If the panoramic image raises questions about exactly where the tooth sits, how it’s oriented, or whether it’s close to nerves or the roots of other teeth, your dentist may order a cone-beam CT scan. This produces a detailed 3D image that shows the tooth’s precise position and shape, which is especially useful for planning removal if the tooth is deeply impacted or positioned at an unusual angle.
When Removal Is Recommended
Not every extra tooth needs to come out. If the tooth is small, positioned high in the jawbone away from other tooth roots, and not causing any visible complications, your dentist may simply monitor it with periodic X-rays. This watch-and-wait approach is especially common in young children when the extra tooth develops alongside the baby teeth and isn’t interfering with anything.
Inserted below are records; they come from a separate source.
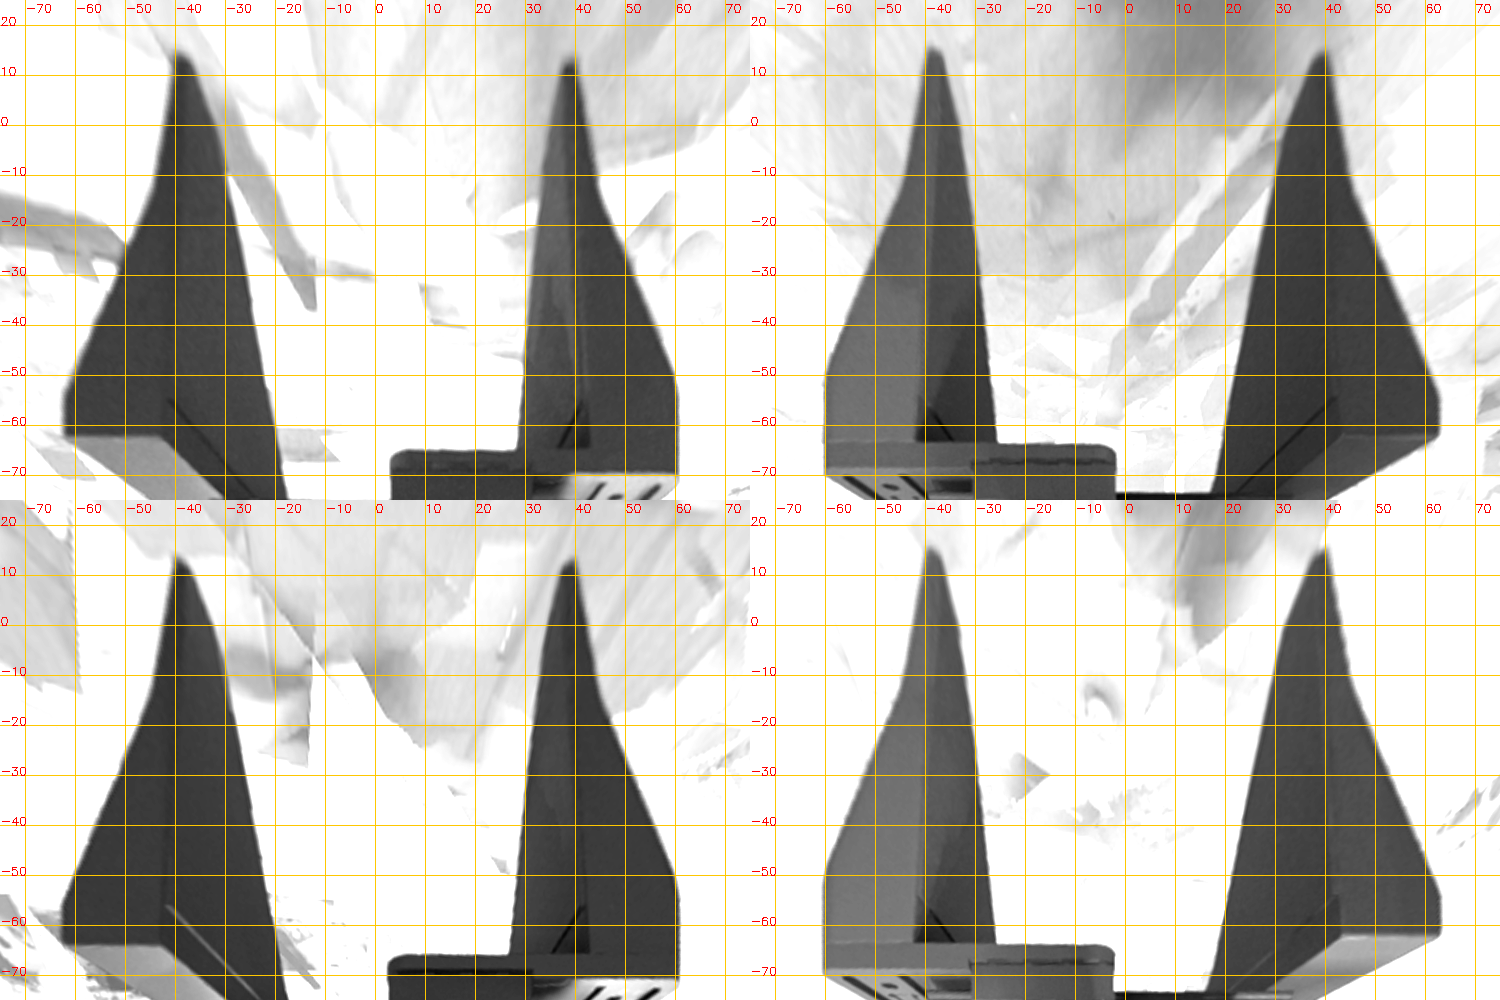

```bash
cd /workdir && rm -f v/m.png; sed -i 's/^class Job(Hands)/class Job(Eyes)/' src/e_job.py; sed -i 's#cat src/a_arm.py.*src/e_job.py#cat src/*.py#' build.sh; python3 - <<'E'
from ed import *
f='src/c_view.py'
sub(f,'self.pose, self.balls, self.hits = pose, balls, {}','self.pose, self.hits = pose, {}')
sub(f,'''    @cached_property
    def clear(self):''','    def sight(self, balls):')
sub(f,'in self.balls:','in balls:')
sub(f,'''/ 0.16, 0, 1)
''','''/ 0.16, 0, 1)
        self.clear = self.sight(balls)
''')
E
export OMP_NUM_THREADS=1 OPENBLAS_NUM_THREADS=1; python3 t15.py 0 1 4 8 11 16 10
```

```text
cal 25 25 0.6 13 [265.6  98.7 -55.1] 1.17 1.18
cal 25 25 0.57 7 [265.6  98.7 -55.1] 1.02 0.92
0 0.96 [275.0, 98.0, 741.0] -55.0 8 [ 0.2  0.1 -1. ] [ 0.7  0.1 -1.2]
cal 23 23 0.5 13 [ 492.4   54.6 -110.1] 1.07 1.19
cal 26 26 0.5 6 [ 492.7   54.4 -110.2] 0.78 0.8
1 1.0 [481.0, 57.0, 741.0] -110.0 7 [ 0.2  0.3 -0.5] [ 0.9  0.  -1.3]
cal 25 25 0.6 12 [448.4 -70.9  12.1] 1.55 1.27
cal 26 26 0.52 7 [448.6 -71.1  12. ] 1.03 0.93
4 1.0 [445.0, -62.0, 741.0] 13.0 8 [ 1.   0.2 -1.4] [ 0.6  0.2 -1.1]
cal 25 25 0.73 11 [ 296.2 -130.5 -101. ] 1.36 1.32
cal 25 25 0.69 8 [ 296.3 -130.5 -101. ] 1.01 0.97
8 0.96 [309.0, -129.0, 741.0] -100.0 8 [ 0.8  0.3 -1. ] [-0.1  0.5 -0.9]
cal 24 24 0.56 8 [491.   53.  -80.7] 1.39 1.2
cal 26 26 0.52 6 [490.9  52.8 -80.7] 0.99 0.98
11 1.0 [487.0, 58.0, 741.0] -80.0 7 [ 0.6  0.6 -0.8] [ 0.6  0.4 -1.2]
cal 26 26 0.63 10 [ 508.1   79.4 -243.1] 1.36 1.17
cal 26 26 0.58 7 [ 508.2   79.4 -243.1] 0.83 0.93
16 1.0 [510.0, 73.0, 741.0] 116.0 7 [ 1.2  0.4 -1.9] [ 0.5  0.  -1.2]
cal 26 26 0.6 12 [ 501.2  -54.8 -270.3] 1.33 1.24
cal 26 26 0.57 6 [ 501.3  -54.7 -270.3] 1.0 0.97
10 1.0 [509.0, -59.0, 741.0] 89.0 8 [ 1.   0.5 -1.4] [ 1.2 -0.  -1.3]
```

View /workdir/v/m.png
Removal is recommended when the extra tooth is actively causing problems: blocking a permanent tooth from erupting, displacing neighboring teeth, creating a visible gap between the front teeth, causing root damage, or showing signs of cyst formation. In children, the timing depends on what’s happening around the extra tooth. If it’s preventing upper front teeth from coming in, early removal (often before age six) gives those teeth the best chance of erupting on their own. If the front teeth have already come in but are displaced, dentists sometimes wait until the lateral incisors (the teeth on either side of the front two) have erupted, then remove the extra tooth and use braces to correct the alignment.
After removal, if a blocked permanent tooth still hasn’t erupted within about six months, a dentist may surgically expose it to help guide it into place.
What Recovery Looks Like
If your extra tooth has erupted through the gum, removal is a straightforward extraction similar to any other tooth pull. If it’s impacted (stuck in the bone), the procedure is more involved and may require a small surgical opening in the gum and bone.
Either way, the typical healing period is about a week. Most people need one to three days off from work or school. The most important part of recovery is protecting the blood clot that forms in the empty socket. That clot is what allows the tissue to heal, and losing it can lead to a painful complication called dry socket. For the first 24 hours, avoid rinsing your mouth, using straws, or spitting, since all of these create pressure that can dislodge the clot. After that first day, gentle saltwater rinses can help keep the area clean.
Cold compresses on the outside of your cheek for 15 minutes at a time help with swelling and pain. Sleeping with your head slightly elevated on extra pillows also reduces swelling. Most people return to their normal diet and routine within a week, though more complex surgical removals can take longer to fully heal.